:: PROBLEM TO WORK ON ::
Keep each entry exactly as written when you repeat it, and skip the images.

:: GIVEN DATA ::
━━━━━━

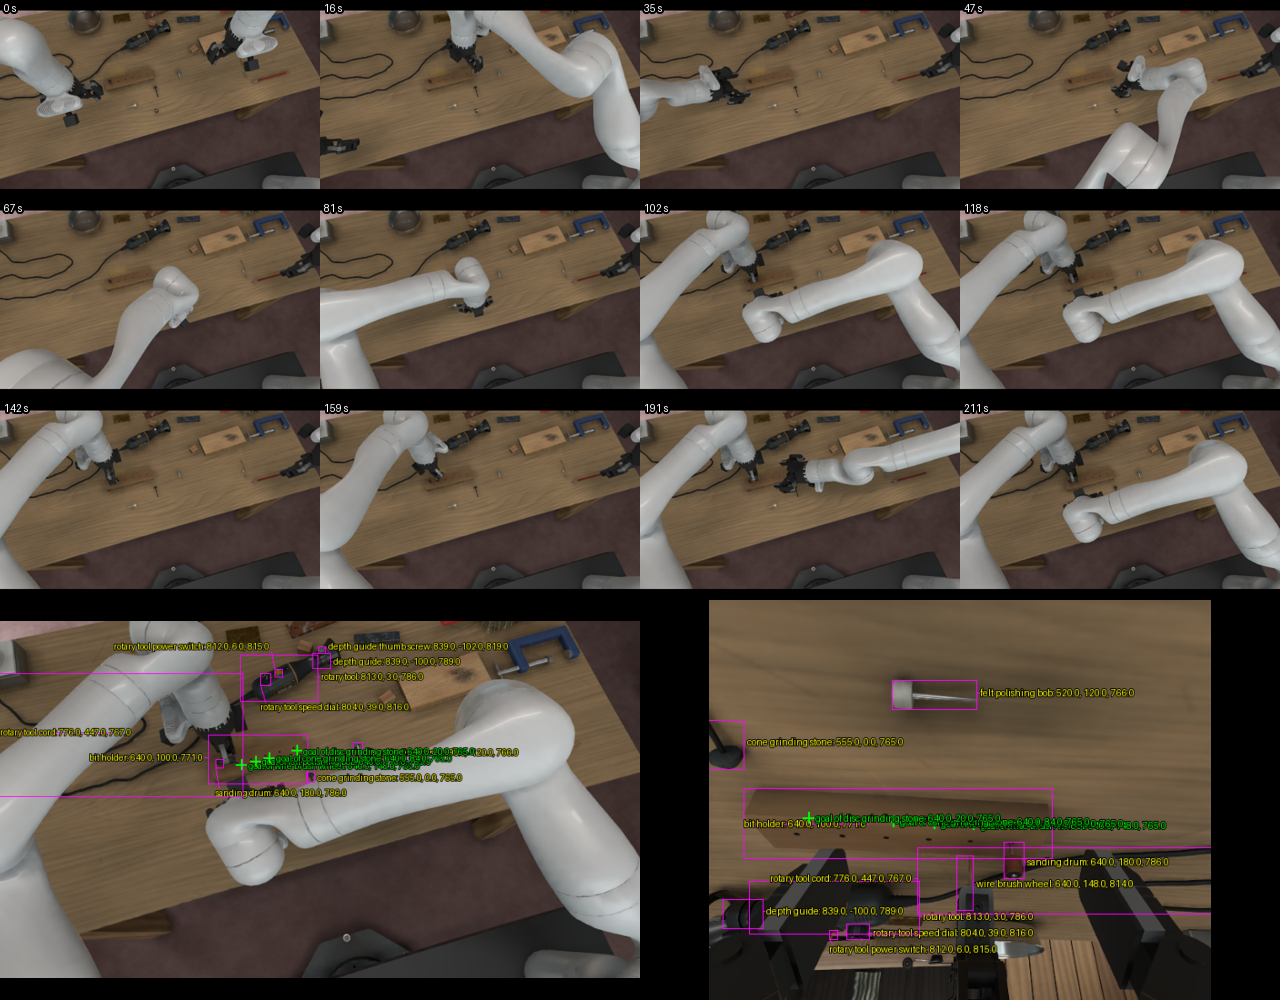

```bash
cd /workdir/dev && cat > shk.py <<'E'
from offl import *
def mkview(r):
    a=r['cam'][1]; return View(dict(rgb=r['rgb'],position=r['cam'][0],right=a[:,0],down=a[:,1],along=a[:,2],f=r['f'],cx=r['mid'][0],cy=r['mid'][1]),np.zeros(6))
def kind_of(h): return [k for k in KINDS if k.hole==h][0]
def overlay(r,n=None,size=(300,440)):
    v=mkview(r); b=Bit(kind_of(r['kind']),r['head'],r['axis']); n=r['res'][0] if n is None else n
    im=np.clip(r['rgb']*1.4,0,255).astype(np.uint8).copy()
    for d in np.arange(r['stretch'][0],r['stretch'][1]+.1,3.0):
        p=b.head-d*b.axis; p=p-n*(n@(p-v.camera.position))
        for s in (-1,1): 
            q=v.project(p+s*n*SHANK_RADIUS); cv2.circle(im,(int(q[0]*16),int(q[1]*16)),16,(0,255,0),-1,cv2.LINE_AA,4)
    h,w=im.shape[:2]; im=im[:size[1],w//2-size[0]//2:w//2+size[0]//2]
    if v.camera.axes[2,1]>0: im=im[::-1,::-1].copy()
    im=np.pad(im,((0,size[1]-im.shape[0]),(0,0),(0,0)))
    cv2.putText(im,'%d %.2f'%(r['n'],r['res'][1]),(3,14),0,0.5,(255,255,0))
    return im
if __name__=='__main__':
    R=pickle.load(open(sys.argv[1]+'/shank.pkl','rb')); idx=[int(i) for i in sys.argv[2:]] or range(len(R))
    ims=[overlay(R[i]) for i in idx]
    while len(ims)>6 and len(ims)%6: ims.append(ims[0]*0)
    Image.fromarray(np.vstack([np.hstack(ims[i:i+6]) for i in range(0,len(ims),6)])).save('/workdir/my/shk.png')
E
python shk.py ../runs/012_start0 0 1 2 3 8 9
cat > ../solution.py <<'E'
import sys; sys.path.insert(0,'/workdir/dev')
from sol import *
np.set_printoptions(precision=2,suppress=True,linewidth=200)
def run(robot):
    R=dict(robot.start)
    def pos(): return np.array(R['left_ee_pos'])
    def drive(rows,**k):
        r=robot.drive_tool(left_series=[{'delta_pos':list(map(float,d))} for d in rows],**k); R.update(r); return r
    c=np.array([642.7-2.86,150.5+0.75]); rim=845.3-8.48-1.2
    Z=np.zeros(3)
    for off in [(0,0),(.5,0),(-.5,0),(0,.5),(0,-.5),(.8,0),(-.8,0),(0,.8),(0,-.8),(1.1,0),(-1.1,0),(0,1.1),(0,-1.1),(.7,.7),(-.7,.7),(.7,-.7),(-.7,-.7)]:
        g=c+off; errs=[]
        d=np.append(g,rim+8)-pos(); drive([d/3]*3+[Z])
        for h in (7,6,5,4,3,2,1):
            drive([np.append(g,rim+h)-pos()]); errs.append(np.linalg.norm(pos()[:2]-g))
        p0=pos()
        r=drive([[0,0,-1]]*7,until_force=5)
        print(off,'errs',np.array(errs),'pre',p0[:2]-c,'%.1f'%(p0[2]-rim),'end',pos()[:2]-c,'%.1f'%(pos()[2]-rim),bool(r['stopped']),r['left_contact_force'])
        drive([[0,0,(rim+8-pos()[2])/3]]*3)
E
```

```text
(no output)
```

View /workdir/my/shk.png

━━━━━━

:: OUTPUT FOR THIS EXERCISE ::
```bash
cd /workdir/dev && cat > shk.py <<'E'
from offl import *
def mkview(r):
    a=r['cam'][1]; return View(dict(rgb=r['rgb'],position=r['cam'][0],right=a[:,0],down=a[:,1],along=a[:,2],f=r['f'],cx=r['mid'][0],cy=r['mid'][1]),np.zeros(6))
def kind_of(h): return [k for k in KINDS if k.hole==h][0]
def overlay(r,n=None,size=(300,440)):
    v=mkview(r); b=Bit(kind_of(r['kind']),r['head'],r['axis']); n=r['res'][0] if n is None else n
    im=np.clip(r['rgb']*1.4,0,255).astype(np.uint8).copy()
    for d in np.arange(r['stretch'][0],r['stretch'][1]+.1,3.0):
        p=b.head-d*b.axis; p=p-n*(n@(p-v.camera.position))
        for s in (-1,1): 
            q=v.project(p+s*n*SHANK_RADIUS); cv2.circle(im,(int(q[0]*16),int(q[1]*16)),16,(0,255,0),-1,cv2.LINE_AA,4)
    h,w=im.shape[:2]; im=im[:size[1],w//2-size[0]//2:w//2+size[0]//2]
    if v.camera.axes[2,1]>0: im=im[::-1,::-1].copy()
    im=np.pad(im,((0,size[1]-im.shape[0]),(0,0),(0,0)))
    cv2.putText(im,'%d %.2f'%(r['n'],r['res'][1]),(3,14),0,0.5,(255,255,0))
    return im
if __name__=='__main__':
    R=pickle.load(open(sys.argv[1]+'/shank.pkl','rb')); idx=[int(i) for i in sys.argv[2:]] or range(len(R))
    ims=[overlay(R[i]) for i in idx]
    while len(ims)>6 and len(ims)%6: ims.append(ims[0]*0)
    Image.fromarray(np.vstack([np.hstack(ims[i:i+6]) for i in range(0,len(ims),6)])).save('/workdir/my/shk.png')
E
python shk.py ../runs/012_start0 0 1 2 3 8 9
cat > ../solution.py <<'E'
import sys; sys.path.insert(0,'/workdir/dev')
from sol import *
np.set_printoptions(precision=2,suppress=True,linewidth=200)
def run(robot):
    R=dict(robot.start)
    def pos(): return np.array(R['left_ee_pos'])
    def drive(rows,**k):
        r=robot.drive_tool(left_series=[{'delta_pos':list(map(float,d))} for d in rows],**k); R.update(r); return r
    c=np.array([642.7-2.86,150.5+0.75]); rim=845.3-8.48-1.2
    Z=np.zeros(3)
    for off in [(0,0),(.5,0),(-.5,0),(0,.5),(0,-.5),(.8,0),(-.8,0),(0,.8),(0,-.8),(1.1,0),(-1.1,0),(0,1.1),(0,-1.1),(.7,.7),(-.7,.7),(.7,-.7),(-.7,-.7)]:
        g=c+off; errs=[]
        d=np.append(g,rim+8)-pos(); drive([d/3]*3+[Z])
        for h in (7,6,5,4,3,2,1):
            drive([np.append(g,rim+h)-pos()]); errs.append(np.linalg.norm(pos()[:2]-g))
        p0=pos()
        r=drive([[0,0,-1]]*7,until_force=5)
        print(off,'errs',np.array(errs),'pre',p0[:2]-c,'%.1f'%(p0[2]-rim),'end',pos()[:2]-c,'%.1f'%(pos()[2]-rim),bool(r['stopped']),r['left_contact_force'])
        drive([[0,0,(rim+8-pos()[2])/3]]*3)
E
```

```text
(no output)
```

View /workdir/my/shk.png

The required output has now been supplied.